Published 7/22/13 by: Kaitlin
This is a picture of me in October 2006 right after chopping ten inches of my hair off for Locks Of Love. It was a great day because donating hair to this cause was something I hadn’t had the patience to do for many years, but I finally did it! Here’s the deal: I have very thick hair, and it weights a lot. It’s also very silky, which sounds like a blessing, but in reality my hair is greasier than a 13-year-old’s at a campout after one night of sleep. I honestly do love my hair. I think it’s one of my better attributes, but I’m constantly in a flux of cutting it and growing it out. I know most women who are reading this probably are nodding along in agreement, but here’s the rub: I cut my hair twice a year. I haven’t cut my hair more than twice a year probably since high school. I realize this is fairly abnormal for a girl in her twenties. At 28, I’m finally realizing that my hair tendencies can teach me a few things about myself.
1. I cut my hair when a) it’s really hot out, b) my hair is damaged from being blow dried, c) when the pool has destroyed it, d) when I see a celeb with an adorable haircut that someone takes hours to coif before they shoot for their show/movie/music video (see Lena Dunham from the first season of “Girls” below). Bottom line: I need to take better care of my hair, and keep up with it more frequently so that I don’t have to take drastic measures.
2. I inevitably grow my hair out when a) I can’t get it into a ponytail without a million clips/bobby-pins or b) I see some fabulous post on a social media website of someone doing something absurdly fabulous with their LONG hair (see below). Bottom line: my hair is half way down my back right now and I haven’t tried any new styles since Thanksgiving.

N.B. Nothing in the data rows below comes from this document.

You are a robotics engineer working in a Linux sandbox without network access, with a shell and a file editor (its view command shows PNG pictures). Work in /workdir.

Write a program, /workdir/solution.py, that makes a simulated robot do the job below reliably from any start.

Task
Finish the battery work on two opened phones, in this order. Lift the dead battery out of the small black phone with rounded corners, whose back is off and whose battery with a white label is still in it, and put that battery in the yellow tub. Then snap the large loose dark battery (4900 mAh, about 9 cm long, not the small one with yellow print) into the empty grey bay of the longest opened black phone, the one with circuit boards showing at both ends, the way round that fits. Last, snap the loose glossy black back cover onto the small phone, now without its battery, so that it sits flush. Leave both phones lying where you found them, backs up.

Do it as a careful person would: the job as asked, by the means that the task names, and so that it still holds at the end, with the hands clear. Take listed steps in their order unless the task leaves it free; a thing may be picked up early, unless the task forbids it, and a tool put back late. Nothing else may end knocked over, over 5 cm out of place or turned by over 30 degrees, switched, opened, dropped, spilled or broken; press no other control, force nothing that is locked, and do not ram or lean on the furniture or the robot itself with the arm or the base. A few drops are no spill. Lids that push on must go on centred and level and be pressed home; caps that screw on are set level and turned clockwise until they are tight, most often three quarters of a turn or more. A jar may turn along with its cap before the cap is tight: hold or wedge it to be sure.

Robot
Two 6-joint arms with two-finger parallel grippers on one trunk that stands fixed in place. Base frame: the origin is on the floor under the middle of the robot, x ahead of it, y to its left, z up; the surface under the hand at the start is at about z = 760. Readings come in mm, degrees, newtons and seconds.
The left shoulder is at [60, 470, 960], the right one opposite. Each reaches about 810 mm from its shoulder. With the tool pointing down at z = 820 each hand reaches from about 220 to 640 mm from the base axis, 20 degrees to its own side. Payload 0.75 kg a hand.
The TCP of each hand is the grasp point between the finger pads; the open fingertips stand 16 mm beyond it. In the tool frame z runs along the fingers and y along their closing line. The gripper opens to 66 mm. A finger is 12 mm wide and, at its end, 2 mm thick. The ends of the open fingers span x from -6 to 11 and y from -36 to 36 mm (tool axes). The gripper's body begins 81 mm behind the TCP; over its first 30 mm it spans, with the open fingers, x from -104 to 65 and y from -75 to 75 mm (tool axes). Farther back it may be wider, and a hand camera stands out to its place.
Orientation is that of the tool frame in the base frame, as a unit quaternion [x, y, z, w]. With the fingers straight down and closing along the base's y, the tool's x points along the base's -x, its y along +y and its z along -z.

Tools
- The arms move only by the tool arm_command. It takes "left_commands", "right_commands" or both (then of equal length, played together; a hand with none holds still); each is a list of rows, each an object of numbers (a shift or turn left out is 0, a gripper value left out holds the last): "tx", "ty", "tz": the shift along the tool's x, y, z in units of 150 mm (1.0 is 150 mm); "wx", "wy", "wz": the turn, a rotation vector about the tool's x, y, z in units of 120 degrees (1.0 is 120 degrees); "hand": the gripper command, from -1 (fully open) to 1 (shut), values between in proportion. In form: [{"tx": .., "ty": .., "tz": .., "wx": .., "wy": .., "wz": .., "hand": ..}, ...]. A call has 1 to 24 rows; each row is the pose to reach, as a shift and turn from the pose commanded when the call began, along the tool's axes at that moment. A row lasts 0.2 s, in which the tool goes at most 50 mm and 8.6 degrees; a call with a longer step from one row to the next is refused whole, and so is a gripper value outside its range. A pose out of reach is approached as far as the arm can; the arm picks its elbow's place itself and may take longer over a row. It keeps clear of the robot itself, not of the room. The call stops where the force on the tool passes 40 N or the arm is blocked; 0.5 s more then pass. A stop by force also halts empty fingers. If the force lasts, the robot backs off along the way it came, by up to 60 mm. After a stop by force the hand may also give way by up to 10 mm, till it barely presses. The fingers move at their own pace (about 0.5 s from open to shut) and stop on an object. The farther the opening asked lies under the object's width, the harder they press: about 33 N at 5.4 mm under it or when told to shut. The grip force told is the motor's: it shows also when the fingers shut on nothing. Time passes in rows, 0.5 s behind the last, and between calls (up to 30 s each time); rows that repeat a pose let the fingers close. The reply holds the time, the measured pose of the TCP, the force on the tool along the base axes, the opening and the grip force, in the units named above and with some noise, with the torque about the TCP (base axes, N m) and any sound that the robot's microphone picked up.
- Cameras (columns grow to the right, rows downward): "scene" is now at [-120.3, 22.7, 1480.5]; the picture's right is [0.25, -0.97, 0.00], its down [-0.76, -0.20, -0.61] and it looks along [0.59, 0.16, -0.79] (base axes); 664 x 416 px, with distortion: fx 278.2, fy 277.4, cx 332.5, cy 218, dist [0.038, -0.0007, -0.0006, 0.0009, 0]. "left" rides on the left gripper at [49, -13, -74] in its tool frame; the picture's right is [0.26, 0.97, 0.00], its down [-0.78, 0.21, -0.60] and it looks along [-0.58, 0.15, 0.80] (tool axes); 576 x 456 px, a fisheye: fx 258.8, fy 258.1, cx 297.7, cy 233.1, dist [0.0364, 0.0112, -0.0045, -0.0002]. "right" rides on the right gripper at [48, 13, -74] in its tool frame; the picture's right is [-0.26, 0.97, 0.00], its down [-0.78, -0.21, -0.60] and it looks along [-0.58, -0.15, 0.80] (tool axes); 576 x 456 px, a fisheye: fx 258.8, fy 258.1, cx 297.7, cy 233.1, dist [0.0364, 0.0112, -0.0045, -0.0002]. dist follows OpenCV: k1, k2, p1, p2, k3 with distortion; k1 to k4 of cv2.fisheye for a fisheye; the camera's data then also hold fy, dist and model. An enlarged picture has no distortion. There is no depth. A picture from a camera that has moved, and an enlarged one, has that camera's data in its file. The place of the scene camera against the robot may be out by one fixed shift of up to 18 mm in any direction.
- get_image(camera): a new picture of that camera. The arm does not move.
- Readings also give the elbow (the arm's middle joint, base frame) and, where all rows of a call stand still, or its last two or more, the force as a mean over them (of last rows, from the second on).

What I’ve learned from my hair is that it’s not the length, thickness, or color that’s holding me back. I’m holding me back. I don’t afford myself enough time, product or equipment to do anything really elaborate with my hair. The times that I’ve given it a shot I’ve thought it looked “forced” and thrown it up in a ponytail or straightened it to un-do whatever monstrosity I created. I don’t trust myself with my hair, and I’m not sure I ever will. Since I was a little girl I haven’t liked anything to be “loose.” This can be applied to pants, socks, hair styles, shoelaces etc. It’s taken a long time for me to accept the fact that I’m never going to have beautiful flowing inside-out braids like Spencer on “Pretty Little Liars” and I’m finally okay with that. It looks so amazing, but I’d rather spend my time elsewhere. In the coming year I will make an effort to cut my hair more frequently, take some risks, and not be so concerned with being able to pull off styles that I’m unable to create and endure. I have nice hair, and I don’t need to fuss with it. It’s like my brother always tells me about mani/pedis: “boys don’t even notice stuff like that.” Sigh.